Inn on the Creek Owner, Casey Morton, had the honor of recognizing the Jackson Hole Ski Patrol at Jackson Hole Mountain Resort this winter for their outstanding service to our mountain, locals, and visitors. Recognized by the local Rotary Club, the Jackson Hole Ski Patrol is one of the finest in the country. Here’s what Casey shared:
On behalf of our club and members I have the honor to recognize our Citizen of the Month Award. This recognition is awarded to an individual or groups of persons that exemplify Service Above Self. Service Above Self is the motto of over 1.2 millions Rotarians, representing 31000 clubs in more than 200 countries. In recognizing this group today we are honoring them for 50 years of Service Above Self. Congratulations to the Jackson Hole Ski Patrol!!!
The Jackson Hole Ski Patrol is a closely-knit group of individuals that totals 82 members; 65 men and 17 women. Their talents and expertise include obviously being expert skiers, highly trained in rescue techniques with pertinent knowledge of Emergency Medical Training. They are dedicated to the mountains and strive to make the mountain playground as safe as possible.
One of their most exciting and challenging tasks is Avalanche Control and the Reduction of Avalanche Risks. We have all heard the ominous sound of Boom, Boom, Boom reverberating about the valley in the early morning hour. Let’s take a closer look of the Patrollers duties on a powder day and what it takes to open the mountain on a timely basis. They arrive to duty very, very early in the darkness of winter. Let’s imagine the weather conditions; it’s 20 to 30 degrees below zero, the ridge top winds from the southwest are a ready 35 to 45 mph with gusts upwards of 50 to 60 mph. 15 new inches of snow is recorded at the Raymer plot at the base of Rendezvous Bowl. And the snow is falling at an inch per hour. Blizzard conditions prevail and visibility is minimal.
Within the boundaries of Rendezvous Mountain there are as many as 275 recognized avalanche paths.

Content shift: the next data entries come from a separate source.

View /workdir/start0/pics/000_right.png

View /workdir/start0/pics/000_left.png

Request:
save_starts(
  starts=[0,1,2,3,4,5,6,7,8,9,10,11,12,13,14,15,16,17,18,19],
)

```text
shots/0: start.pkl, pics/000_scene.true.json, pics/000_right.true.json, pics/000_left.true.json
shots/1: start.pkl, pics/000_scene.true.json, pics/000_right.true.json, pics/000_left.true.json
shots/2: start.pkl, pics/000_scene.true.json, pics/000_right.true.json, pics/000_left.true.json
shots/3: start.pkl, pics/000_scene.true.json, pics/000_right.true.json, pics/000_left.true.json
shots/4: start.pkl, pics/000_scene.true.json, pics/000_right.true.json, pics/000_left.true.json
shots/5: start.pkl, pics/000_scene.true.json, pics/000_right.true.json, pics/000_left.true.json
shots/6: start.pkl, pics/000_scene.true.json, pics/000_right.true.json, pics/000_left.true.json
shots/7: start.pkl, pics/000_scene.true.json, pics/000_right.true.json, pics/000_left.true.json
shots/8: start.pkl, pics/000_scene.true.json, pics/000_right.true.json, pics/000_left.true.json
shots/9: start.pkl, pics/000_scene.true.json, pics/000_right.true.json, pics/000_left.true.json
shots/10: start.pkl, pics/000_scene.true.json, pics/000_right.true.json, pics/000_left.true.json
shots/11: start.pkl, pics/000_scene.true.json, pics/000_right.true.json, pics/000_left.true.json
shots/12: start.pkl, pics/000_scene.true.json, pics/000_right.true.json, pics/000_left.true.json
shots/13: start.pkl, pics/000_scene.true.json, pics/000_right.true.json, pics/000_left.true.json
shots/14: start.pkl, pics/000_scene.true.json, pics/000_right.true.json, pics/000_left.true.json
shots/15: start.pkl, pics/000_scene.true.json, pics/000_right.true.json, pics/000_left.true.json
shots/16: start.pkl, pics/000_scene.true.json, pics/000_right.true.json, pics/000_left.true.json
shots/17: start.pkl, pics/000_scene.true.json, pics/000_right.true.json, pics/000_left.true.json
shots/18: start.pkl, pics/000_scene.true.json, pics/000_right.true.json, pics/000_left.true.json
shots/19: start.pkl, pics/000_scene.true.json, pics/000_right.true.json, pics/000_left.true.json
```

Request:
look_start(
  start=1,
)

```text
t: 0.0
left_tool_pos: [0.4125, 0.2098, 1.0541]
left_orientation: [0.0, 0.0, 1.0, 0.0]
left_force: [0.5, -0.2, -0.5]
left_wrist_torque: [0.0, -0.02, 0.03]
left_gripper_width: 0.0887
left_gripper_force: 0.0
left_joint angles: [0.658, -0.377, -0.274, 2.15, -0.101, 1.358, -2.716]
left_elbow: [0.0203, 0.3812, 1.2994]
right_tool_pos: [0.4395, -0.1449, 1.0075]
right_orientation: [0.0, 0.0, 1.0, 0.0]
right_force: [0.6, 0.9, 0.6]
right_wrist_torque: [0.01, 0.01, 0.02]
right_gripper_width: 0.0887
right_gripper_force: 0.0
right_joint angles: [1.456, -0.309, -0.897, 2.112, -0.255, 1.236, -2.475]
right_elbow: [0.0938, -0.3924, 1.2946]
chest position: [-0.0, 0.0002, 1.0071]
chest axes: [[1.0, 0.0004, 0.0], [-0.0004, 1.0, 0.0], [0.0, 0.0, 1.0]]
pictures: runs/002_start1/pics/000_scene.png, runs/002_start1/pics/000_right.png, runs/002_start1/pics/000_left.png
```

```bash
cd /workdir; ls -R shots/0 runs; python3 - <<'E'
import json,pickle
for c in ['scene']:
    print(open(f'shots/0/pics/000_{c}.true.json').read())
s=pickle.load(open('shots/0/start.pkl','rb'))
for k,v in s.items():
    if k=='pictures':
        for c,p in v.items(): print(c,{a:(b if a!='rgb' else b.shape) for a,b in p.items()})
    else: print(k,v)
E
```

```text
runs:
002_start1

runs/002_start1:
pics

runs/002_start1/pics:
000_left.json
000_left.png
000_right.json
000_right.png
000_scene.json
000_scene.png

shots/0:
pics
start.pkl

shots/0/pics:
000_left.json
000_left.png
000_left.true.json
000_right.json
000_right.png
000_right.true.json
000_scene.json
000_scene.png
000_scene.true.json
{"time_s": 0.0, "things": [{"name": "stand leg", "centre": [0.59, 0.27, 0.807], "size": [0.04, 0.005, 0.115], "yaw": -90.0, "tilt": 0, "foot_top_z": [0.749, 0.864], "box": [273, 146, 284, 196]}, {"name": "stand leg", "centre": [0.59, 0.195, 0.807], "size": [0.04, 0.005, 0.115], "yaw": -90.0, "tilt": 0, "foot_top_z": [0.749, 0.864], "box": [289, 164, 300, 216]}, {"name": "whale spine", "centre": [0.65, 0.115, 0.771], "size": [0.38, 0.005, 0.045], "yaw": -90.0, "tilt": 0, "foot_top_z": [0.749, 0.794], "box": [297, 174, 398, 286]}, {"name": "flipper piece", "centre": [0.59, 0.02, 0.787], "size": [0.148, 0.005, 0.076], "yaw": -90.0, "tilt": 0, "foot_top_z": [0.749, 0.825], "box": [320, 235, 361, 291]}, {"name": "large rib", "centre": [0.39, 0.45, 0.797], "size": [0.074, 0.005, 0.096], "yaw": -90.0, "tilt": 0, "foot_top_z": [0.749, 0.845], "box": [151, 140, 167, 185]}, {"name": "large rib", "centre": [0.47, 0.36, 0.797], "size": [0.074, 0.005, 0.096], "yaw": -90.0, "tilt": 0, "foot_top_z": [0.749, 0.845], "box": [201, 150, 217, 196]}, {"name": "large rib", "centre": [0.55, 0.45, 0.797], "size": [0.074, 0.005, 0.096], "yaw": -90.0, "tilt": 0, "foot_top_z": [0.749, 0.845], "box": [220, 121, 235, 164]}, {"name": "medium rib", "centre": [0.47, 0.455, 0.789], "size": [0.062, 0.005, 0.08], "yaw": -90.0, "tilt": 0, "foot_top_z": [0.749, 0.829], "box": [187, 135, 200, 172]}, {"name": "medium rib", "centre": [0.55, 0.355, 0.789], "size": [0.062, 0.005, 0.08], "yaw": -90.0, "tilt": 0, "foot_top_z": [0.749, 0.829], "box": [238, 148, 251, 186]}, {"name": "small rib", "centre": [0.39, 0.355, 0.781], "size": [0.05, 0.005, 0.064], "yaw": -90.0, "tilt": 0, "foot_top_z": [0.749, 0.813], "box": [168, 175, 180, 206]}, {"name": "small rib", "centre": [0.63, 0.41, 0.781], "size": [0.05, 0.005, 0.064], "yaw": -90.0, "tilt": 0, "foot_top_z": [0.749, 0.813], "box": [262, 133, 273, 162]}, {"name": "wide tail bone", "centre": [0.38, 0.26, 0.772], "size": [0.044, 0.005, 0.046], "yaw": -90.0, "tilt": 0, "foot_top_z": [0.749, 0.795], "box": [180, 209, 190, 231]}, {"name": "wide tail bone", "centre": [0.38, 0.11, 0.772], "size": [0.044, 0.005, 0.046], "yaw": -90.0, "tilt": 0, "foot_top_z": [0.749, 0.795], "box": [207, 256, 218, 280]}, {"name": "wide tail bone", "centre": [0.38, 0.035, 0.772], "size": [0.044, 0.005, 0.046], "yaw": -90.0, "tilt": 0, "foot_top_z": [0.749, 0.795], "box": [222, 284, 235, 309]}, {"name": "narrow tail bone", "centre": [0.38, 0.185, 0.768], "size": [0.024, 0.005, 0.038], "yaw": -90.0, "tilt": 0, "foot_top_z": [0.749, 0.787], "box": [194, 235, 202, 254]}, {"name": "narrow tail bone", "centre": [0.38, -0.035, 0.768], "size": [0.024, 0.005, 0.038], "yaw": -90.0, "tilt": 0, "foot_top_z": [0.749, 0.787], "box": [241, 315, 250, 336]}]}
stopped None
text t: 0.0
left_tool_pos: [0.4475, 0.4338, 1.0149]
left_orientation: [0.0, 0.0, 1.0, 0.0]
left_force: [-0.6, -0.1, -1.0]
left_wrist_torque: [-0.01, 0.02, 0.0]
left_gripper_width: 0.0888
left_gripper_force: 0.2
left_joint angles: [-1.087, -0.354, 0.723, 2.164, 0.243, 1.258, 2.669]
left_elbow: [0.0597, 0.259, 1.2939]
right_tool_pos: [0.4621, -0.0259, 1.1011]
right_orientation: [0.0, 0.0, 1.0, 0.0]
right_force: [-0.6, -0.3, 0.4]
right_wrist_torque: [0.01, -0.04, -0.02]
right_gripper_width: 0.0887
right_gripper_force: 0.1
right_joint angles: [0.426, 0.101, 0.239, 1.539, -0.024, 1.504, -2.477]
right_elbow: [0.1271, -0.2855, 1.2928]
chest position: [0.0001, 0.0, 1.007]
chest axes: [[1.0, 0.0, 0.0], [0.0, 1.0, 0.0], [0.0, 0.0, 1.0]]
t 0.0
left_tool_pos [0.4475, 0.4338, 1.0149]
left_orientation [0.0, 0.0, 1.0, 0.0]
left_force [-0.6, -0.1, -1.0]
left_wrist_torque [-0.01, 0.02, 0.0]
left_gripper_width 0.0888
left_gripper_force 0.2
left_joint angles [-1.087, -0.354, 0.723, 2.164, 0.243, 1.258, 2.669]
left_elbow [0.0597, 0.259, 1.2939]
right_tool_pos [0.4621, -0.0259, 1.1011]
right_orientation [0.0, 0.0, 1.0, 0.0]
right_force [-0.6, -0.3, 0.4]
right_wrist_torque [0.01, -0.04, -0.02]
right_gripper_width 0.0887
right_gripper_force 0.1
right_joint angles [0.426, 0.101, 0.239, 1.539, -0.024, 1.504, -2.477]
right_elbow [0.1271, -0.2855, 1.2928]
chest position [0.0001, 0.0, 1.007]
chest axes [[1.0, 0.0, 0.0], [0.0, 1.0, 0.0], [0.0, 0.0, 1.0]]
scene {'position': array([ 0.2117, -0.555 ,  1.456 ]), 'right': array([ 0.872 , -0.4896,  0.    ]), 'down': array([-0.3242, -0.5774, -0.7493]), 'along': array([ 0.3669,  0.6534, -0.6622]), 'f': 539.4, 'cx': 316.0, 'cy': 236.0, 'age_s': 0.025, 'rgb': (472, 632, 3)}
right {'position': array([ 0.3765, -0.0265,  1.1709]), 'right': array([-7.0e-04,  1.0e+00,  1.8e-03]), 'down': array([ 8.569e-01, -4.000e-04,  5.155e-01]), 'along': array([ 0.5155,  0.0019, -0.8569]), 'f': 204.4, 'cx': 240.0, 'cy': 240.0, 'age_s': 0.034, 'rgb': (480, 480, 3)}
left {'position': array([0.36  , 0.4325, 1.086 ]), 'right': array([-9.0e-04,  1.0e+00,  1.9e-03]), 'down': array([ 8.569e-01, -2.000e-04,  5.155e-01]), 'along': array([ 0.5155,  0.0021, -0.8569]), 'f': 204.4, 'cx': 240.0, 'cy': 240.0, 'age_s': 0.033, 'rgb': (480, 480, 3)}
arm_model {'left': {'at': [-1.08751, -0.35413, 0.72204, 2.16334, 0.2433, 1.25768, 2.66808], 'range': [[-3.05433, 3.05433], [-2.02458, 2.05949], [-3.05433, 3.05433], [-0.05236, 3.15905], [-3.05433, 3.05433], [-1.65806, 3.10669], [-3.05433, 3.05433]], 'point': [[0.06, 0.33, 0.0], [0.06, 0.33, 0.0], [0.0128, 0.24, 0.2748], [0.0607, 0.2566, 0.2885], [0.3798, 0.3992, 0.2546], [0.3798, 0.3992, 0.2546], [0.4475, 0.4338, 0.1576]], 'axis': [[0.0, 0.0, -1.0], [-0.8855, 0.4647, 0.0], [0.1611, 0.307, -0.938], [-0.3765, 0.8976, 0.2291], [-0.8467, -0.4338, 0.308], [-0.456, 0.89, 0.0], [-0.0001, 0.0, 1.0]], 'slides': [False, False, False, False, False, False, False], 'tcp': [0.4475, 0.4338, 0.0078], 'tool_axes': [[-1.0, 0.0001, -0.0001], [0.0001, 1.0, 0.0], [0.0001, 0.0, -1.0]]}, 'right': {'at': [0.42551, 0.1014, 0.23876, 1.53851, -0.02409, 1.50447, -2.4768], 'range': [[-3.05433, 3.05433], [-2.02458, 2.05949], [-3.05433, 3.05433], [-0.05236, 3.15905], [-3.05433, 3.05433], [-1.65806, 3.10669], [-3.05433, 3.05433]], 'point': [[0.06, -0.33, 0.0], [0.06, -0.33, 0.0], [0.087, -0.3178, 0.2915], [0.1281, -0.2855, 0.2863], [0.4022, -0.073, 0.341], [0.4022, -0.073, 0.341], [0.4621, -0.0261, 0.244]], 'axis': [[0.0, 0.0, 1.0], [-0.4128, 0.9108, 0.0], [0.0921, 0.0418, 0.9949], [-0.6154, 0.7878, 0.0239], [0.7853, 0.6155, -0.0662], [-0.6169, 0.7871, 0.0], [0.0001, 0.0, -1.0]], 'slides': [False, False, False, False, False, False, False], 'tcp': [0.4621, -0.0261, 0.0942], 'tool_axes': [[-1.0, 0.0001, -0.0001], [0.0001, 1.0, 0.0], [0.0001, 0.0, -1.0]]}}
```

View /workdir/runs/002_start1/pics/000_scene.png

For the next couple of hours the entire Patrol will be dedicated to Avalanche Reduction. Their various routes are accessed via the Gondola, hiking the White Spider up the Headwall with each patroller carrying as much as 15 pounds of explosives, in one pound, 2 pound and 5 pounds increments. These explosives can be bundled together to make a 50 lb. bomb. They will wake you up.
The highest routes on the mountain are accessed from the Tram. Explosives are thrown from the Tram on the avalanche paths below. The patrollers are now spreading across the mountain bombing the avalanche paths. And let’s remember the conditions. With blinding conditions the patrollers are feeling their way across the extremely dangerous terrain.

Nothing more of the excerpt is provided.